Hill v. DeKalb Reg’l Youth Det. Ctr., 40 F.3d 1176, 1186 (11th Cir. 1994).
In order to prove a deliberate indifference claim, a detainee must overcome three
obstacles. The detainee must: 1) “satisfy the objective component by showing that [he] had a
serious medical need”; 2) “satisfy the subjective component by showing that the prison official
acted with deliberate indifference to [his] serious medical need”; and 3) “show that the injury
was caused by the defendant’s wrongful conduct.” Goebert v. Lee Cty., 510 F.3d 1312, 1326
(11th Cir. 2007). A medical need is serious if it ‘“has been diagnosed by a physician as
mandating treatment or [is] one that is so obvious that even a lay person would easily recognize
the necessity for a doctor’s attention.’” Id. (quoting Hill, 40 F.3d at 1187) (emphasis supplied).
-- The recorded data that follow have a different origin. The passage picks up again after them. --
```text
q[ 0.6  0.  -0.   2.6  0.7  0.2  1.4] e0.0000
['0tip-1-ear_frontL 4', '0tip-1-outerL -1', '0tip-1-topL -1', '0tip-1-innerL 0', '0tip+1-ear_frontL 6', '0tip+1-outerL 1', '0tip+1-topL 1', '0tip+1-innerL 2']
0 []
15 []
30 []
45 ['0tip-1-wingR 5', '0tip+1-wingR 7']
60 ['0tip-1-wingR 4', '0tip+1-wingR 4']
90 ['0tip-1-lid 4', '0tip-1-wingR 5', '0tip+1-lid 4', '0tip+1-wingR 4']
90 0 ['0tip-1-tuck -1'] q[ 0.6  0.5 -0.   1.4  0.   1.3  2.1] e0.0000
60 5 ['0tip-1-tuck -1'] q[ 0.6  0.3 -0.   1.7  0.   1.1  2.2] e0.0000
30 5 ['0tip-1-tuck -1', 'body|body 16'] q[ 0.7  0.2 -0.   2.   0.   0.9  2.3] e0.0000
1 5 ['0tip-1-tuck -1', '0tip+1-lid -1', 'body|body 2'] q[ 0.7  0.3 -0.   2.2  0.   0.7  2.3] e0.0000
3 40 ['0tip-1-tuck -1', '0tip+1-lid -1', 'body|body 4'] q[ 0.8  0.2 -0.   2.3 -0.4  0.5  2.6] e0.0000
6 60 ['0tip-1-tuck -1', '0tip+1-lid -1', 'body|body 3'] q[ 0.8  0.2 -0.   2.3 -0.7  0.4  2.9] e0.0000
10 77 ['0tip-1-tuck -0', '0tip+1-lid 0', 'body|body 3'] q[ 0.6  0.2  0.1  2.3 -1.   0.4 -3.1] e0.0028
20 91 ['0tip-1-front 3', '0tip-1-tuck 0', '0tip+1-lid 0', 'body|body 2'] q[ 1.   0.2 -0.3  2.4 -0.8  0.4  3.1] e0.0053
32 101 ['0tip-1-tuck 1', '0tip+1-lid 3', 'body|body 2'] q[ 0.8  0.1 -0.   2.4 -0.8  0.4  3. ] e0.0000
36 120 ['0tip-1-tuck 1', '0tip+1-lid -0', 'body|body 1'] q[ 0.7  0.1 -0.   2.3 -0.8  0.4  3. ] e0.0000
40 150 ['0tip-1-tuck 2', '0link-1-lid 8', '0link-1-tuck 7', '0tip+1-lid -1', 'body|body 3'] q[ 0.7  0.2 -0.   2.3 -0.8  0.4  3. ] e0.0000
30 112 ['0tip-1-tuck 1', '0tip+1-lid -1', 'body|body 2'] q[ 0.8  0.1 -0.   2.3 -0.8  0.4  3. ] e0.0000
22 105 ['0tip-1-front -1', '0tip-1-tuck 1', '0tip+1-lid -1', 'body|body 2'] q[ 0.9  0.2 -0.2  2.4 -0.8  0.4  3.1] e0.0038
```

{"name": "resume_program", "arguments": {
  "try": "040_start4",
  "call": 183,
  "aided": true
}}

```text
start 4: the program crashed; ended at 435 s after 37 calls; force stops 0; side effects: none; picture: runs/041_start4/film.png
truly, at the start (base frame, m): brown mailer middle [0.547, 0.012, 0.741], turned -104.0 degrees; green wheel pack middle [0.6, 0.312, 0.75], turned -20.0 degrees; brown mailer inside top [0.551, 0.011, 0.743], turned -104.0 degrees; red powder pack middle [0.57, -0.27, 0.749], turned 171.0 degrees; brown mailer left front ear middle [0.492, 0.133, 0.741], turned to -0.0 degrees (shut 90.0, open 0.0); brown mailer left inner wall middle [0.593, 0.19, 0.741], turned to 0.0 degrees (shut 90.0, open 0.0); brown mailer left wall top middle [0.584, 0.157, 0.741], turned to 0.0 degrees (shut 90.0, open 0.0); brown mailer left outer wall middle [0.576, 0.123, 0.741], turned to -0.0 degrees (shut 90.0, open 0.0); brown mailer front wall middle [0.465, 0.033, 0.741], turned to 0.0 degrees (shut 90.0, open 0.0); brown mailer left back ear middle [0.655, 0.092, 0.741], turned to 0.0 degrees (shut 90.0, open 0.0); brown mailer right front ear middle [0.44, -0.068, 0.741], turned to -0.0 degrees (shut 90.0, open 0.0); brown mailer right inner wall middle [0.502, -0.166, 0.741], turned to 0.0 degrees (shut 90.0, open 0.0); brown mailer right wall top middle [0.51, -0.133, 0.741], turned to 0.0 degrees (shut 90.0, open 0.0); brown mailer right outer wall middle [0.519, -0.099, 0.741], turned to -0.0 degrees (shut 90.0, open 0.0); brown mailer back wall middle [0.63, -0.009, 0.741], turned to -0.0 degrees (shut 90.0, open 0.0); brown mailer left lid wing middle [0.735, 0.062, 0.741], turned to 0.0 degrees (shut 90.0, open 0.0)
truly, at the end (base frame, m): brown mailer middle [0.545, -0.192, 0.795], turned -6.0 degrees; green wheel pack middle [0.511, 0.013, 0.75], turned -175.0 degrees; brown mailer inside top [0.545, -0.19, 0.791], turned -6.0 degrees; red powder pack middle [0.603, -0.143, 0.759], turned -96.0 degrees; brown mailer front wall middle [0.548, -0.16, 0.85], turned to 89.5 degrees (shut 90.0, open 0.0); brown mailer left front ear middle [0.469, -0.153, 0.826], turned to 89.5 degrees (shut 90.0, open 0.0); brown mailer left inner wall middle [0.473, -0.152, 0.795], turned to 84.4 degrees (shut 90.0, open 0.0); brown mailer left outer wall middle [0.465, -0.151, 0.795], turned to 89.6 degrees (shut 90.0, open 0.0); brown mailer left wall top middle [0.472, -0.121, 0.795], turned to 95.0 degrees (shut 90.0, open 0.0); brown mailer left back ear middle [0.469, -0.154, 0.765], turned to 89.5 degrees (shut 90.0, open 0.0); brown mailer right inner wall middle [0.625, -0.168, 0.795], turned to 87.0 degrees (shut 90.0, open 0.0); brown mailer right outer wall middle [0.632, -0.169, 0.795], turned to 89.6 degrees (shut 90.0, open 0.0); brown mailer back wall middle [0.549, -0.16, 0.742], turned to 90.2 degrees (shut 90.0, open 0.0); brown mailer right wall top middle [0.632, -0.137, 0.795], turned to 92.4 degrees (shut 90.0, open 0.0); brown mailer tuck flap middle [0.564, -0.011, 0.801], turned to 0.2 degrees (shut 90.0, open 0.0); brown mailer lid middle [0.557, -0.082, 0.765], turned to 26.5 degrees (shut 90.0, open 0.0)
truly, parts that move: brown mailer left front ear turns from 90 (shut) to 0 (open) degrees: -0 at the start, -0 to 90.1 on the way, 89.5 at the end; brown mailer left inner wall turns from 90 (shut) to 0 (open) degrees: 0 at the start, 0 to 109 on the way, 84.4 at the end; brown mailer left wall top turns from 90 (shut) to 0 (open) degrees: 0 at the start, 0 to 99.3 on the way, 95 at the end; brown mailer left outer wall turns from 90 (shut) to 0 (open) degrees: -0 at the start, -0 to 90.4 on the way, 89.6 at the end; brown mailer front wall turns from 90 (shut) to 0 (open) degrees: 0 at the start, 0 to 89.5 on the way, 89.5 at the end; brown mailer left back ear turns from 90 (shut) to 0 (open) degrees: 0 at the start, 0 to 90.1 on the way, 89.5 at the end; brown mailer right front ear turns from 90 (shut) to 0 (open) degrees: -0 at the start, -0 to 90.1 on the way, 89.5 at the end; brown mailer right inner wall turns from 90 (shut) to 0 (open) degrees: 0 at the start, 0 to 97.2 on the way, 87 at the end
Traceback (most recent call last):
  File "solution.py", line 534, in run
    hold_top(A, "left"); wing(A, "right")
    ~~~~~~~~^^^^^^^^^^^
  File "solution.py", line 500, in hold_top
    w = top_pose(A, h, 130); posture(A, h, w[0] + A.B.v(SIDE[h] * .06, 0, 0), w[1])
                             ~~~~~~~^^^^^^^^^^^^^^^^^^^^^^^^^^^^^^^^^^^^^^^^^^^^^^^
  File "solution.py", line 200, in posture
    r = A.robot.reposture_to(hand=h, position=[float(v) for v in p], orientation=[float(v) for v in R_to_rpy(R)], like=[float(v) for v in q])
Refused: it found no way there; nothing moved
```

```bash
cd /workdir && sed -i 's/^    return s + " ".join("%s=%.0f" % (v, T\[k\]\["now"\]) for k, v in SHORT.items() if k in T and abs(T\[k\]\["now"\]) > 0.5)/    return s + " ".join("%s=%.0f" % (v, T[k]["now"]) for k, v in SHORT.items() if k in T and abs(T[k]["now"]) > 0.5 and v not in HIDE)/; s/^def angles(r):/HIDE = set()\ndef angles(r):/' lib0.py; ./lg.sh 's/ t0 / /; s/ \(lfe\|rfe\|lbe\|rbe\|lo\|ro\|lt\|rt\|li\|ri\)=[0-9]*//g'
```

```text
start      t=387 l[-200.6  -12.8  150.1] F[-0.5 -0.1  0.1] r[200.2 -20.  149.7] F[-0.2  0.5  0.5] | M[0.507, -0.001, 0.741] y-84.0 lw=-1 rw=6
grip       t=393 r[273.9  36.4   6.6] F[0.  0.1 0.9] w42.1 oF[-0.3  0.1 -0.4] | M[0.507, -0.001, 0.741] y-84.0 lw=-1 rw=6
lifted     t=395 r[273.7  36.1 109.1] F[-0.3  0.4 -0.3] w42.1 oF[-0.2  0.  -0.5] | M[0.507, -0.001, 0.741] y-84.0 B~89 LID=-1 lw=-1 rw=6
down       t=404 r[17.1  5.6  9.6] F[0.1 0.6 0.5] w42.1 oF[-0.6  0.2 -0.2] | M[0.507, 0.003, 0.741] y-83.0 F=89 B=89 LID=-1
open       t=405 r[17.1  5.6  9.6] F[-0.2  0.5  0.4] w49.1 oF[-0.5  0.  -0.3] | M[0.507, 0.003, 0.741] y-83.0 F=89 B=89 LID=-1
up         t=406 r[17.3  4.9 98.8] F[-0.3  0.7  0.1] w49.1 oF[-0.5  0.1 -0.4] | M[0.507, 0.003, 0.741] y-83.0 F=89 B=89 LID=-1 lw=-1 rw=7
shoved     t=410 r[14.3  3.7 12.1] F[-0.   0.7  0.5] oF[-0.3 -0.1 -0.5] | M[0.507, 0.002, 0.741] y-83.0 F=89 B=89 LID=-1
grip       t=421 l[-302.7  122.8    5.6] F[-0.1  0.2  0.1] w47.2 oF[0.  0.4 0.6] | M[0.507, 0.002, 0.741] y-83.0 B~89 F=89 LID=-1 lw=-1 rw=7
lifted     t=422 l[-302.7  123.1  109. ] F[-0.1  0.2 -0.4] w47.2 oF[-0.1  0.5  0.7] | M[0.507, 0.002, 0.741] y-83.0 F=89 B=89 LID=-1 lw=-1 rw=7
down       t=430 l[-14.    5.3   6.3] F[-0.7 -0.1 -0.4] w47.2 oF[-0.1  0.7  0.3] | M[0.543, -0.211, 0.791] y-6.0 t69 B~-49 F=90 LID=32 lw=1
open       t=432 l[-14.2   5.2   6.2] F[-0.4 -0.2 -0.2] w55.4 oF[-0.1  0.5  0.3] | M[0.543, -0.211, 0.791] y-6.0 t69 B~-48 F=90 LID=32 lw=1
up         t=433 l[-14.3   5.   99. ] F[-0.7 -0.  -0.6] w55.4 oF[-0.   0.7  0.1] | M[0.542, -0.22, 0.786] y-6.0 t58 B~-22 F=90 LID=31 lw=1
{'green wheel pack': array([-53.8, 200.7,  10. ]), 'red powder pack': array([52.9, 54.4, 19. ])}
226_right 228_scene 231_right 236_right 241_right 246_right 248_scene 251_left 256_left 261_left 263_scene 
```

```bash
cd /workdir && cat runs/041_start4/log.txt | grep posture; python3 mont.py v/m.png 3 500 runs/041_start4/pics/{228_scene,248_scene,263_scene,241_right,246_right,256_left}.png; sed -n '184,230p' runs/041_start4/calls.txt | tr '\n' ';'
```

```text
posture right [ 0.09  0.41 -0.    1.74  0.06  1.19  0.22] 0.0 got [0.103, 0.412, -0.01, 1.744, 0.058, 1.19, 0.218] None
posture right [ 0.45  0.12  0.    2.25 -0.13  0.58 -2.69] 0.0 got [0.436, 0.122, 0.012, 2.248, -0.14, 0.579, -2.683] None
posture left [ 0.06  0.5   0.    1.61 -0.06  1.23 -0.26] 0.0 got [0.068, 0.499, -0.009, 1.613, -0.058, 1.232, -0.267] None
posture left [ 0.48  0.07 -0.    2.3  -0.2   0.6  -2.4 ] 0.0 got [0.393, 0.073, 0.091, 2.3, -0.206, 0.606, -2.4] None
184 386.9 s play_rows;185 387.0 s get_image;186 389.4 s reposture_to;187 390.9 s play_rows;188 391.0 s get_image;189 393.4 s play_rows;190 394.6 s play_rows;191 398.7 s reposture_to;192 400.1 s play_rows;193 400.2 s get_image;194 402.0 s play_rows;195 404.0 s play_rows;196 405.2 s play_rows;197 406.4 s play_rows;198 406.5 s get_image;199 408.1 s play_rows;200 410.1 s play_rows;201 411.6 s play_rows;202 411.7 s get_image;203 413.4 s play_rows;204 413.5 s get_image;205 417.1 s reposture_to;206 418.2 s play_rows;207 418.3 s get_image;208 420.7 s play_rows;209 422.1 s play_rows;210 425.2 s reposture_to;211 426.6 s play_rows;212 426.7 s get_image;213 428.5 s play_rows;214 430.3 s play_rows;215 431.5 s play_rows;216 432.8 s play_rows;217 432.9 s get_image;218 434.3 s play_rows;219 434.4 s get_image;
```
As for the subjective component, the Eleventh Circuit has consistently required that “a defendant
know of and disregard an excessive risk to an inmate’s health and safety.” Haney v. City of
Cumming, 69 F.3d 1098, 1102 (11th Cir. 1995). Under the subjective prong, an inmate “must
prove three things: (1) subjective knowledge of a risk of serious harm; (2) disregard of that risk;
(3) by conduct that is more than [gross] negligence.” Goebert, 510 F.3d at 1327.
11
“The meaning of ‘more than gross negligence’ is not self-evident[.]” Id. In instances
where a deliberate indifference claim turns on a delay in treatment rather than the type of
medical care received, the factors considered are: “(1) the seriousness of the medical need; (2)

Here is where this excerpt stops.